Should we get out our cameras or hide our phone screens? I guess it depends on legality and purpose.
Spy software can see smartphone texting realtime (w/ Video)
(PhysOrg.com) -- Last month, there was news from video provider Qumu of their discomforting survey that at least half of Americans would use smartphones to secretly spy on others. Now there is rattling news that spy software can easily do that kind of job. The software can reveal what others are texting in their personal emails or text messages sent forth on their smartphones just by the snooper using a smartphone camera or advanced camera like a digital SLR that shoots HD video, which could read a screen up to 60 metres away.
Researchers from the University of North Carolina Chapel Hill have used iSpy, the program, as proof that keying a private email message or text message in public, whether on a near-empty train or at the far end of a park bench away from everyone else, is still risky business.
They successfully were able to compromise the privacy of users typing on virtual keyboards with iSpy.

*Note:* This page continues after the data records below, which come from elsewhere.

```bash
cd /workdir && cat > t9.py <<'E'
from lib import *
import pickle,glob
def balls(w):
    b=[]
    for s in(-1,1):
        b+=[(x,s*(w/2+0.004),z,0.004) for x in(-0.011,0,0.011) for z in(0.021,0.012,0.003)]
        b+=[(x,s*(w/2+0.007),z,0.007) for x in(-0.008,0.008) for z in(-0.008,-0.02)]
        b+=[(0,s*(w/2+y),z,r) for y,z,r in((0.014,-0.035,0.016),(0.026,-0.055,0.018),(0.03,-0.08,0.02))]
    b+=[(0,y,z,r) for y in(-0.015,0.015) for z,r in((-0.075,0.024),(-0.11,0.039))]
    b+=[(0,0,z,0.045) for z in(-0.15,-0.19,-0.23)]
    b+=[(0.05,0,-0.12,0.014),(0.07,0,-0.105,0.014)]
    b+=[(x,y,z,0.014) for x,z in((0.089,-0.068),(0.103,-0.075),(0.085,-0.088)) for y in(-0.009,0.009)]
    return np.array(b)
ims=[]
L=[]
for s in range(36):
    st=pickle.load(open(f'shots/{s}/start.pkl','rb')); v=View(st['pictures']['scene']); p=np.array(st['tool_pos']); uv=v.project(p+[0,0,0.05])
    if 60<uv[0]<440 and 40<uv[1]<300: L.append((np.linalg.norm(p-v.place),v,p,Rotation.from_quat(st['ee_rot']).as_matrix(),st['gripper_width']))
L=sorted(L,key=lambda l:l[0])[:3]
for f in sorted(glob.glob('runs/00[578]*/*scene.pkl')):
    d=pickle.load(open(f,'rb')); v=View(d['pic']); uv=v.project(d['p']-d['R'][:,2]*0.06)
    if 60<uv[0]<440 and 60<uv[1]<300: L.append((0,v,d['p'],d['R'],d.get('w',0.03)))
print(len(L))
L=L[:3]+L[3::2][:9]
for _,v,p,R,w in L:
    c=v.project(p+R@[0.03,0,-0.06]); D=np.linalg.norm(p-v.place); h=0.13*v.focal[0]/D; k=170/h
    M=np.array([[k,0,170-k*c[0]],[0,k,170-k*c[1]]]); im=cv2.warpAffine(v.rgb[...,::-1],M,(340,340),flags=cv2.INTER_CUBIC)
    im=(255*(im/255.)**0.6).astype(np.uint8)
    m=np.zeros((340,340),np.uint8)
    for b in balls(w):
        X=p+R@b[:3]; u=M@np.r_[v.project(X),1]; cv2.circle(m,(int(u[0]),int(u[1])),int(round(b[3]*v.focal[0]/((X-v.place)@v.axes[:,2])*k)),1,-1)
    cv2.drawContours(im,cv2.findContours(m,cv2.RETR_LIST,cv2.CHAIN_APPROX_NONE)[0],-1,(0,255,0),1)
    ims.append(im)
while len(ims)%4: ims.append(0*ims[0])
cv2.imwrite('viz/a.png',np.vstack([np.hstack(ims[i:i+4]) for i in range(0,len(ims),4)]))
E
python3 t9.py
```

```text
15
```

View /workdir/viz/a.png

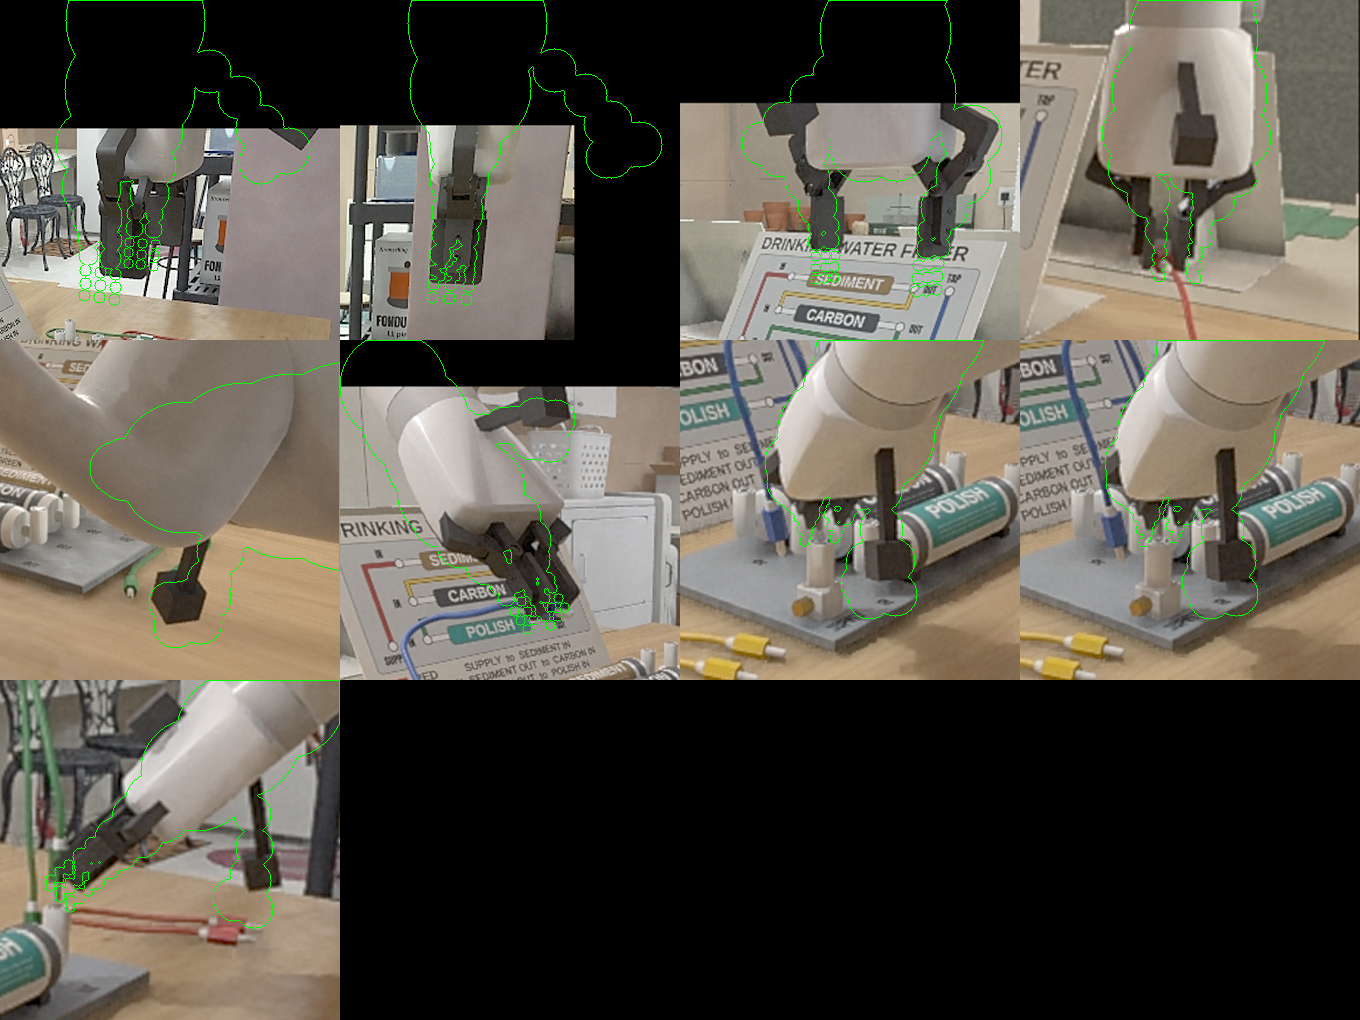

They say iSpy can identify all the text typed on a smartphone display using video footage of the screen.
The UNC research team, Rahul Raguram, Andrew White, Dibenyendu Goswami, Fabian Monrose and Jan-Michael Frahm, discovered they could be on the second floor of a building and read a phone on the ground, leave alone sitting on a bus and catching all the text of a nearby passenger.
How much text at how far a distance depends on the spy device used, whether it is a regular smartphone camera or more advanced camera with lenses.
The team report their findings in the paper, “iSpy: Automatic Reconstruction of Typed Input From Compromising Reflections” and presented their work at the Conference on Computer and Communications Security (CCS) in Chicago.
One of the nice features in smartphones, designed to help users type on small touchscreens, is magnified keys. Letters on the virtual keyboard rise up in bubbles. That is also one of the features that made it so easy for the snoopers to view footage and identify the letters based on the bubble locations. The program correctly identified letters over 90 percent of the time.
Wow. Talk about an invasion of privacy. And talk about one serious investigative journalism tool.
If this toothpaste is already out of the tube, we might want to learn how to use it.